= Hansa Regiment =

Hansa Regiment (Swan Regiment) was a paramilitary unit formed by employees of the Ceylon Transport Board (CTB) during the 1971 JVP insurrection. The Hansa Regiment numbered around 2,000 lightly armed CTB trade unions members with leftist affiliations that assisted the Government of Ceylon to suppress the armed revolt of the communist Janatha Vimukthi Peramuna (JVP).

Formed in April 1971, by the Trotskyist Chairmen of the CTB, Anil Moonesinghe it numbered around 2,000 mainly from the members of the CTB trade unions affiliated to the governing Sri Lanka Freedom Party (SLFP) and Communist Party (CP). As the insurrection brock out the SLFP government of Prime Minister Sirima Bandaranaike which had not heeded early warring of the insurrection, found itself unprepared to deal with the magnitude of insurrection. Its military and police lacked numbers and was short on arms in the initial days of the insurrection, which allowed the JVP to capture large parts of the island uncontested. Moonesinghe organised volunteers from among the CTB bus drivers, conductors and mechanics to supplement the police and armed forces. Having them undergo a short basic training at CTB head offices at Narahenpita, Moonesinghe requested for weapons to arm the newly formed Hansa Regiment. Short of weapons, the Prime Minister approved the allocation of 450 shotguns to the unit. Which thereafter dispatched a contingent to the Kegalle District having the personal billeted at the Thulhiriya textile mills under the command of Rajawardhana, who was Moonesinghe's private secretary. They deployed units to police stations in Kegalle and Kurunegala districts, where they saw action against the JVP and sustained casualties. A second contingent was deployed to the Gampaha District under the command of leftist Reggie Mendis.
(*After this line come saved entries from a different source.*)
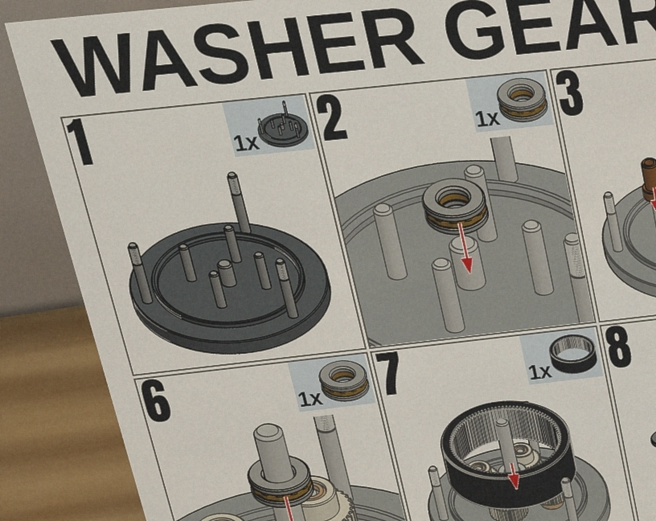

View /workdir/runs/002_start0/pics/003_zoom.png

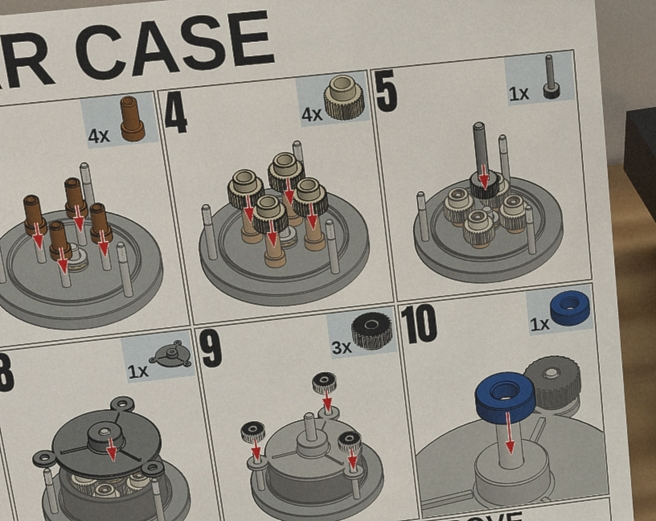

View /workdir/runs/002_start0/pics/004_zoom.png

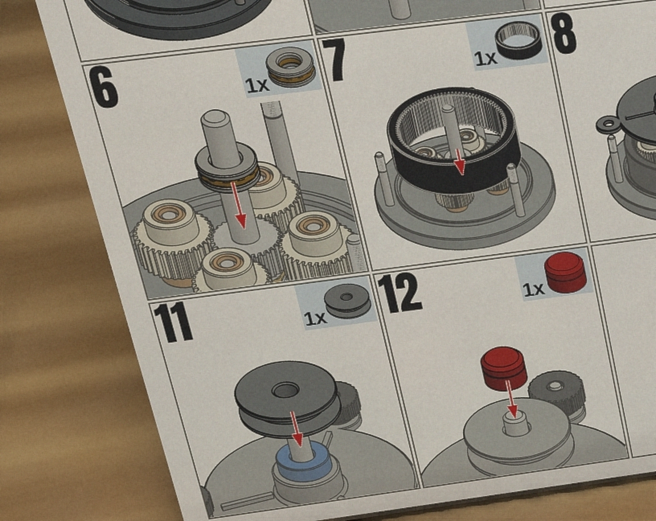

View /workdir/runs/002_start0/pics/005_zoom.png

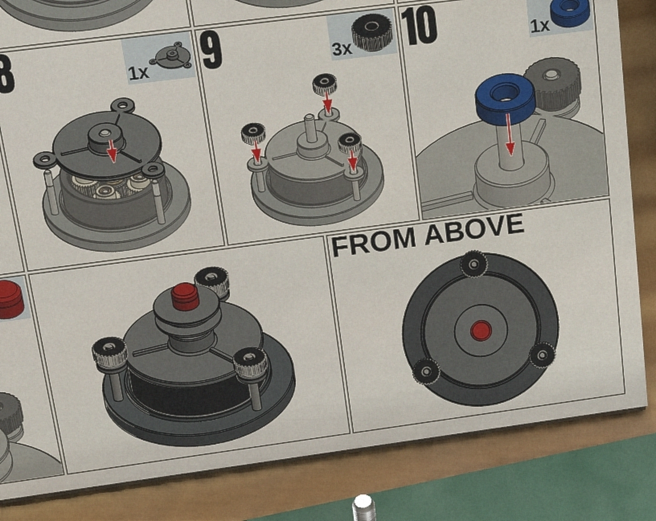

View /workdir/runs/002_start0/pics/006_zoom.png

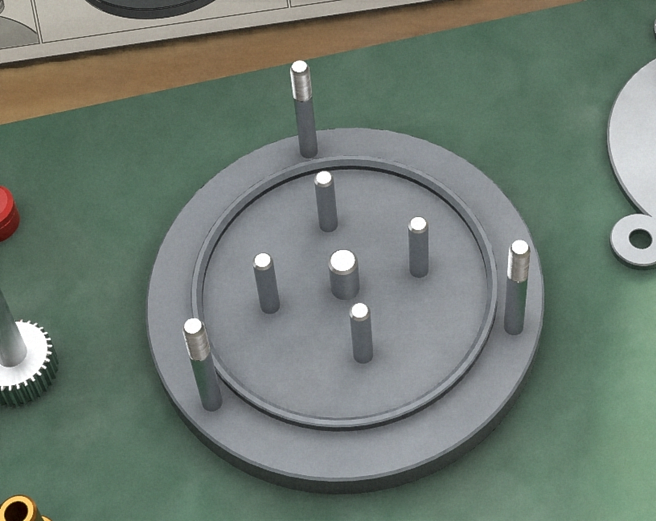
By the end of 1971, with much of the insurrection suppressed the Hansa Regiment was disbanded by the government, although Moonesinghe wanted to retain it as a possible republican guard with affiliations to the Lanka Sama Samaja Party.

CTB bus crews prove to be a good source of local intelligence on the JVP strength and deployment. These reports coded "Cantab" were submitted to the government and were acknowledged by the army.